Par un mémoire, enregistré le 2 décembre 2024, le préfet du Bas-Rhin conclut au rejet de la requête.
Le préfet du Bas-Rhin soutient qu’aucun des moyens invoqués par le requérant n’est fondé.
Vu les autres pièces du dossier.
Vu :
— le code de l’entrée et du séjour des étrangers et du droit d’asile ;
— la loi n° 91-647 du 10 juillet 1991 ;
— le décret n° 2020-1717 du 28 décembre 2020 ;
— le code de justice administrative.
Le président du tribunal a désigné M. Michel, magistrat honoraire inscrit sur la liste prévue à l’article L. 222-2-1 du code de justice administrative, en application des dispositions de l’article L. 922-2 du code de l’entrée et du séjour des étrangers et du droit d’asile.
Les parties ont été régulièrement averties du jour de l’audience.

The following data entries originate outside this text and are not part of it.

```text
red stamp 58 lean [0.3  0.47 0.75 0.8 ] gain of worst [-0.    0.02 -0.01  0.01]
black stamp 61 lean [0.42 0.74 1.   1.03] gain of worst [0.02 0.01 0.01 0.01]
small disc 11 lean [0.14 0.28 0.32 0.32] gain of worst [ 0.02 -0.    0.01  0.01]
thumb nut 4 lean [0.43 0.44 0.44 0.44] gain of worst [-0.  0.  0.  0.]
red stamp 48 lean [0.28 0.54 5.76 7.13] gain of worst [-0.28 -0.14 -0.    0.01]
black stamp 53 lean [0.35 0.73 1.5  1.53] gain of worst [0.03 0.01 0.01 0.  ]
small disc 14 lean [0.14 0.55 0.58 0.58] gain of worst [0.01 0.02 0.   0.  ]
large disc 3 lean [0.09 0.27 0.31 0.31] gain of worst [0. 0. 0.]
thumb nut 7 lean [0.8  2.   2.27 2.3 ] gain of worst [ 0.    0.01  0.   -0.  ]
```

Ont été entendus au cours de l’audience publique :
— le rapport de M. Michel, magistrat désigné ;
— et les observations de Me Guedarri Ben Aziza, substituant Me Airiau, avocat de M. B, absent à l’audience, qui reprend les conclusions et les moyens de la requête.
Le préfet du Bas-Rhin n’était ni présent, ni représenté.
La clôture de l’instruction a été prononcée à l’issue de l’audience publique.
Considérant ce qui suit :
1. M. B, ressortissant marocain né en 1988, demande l’annulation des arrêtés du 21 novembre 2024 par lesquels le préfet du Bas-Rhin, d’une part, l’a obligé à quitter le territoire français sans délai de départ volontaire, a fixé le pays de destination et a prononcé une interdiction de retour sur le territoire français pendant une durée de deux ans et, d’autre part, l’a assigné à résidence pour une durée de quarante-cinq jours.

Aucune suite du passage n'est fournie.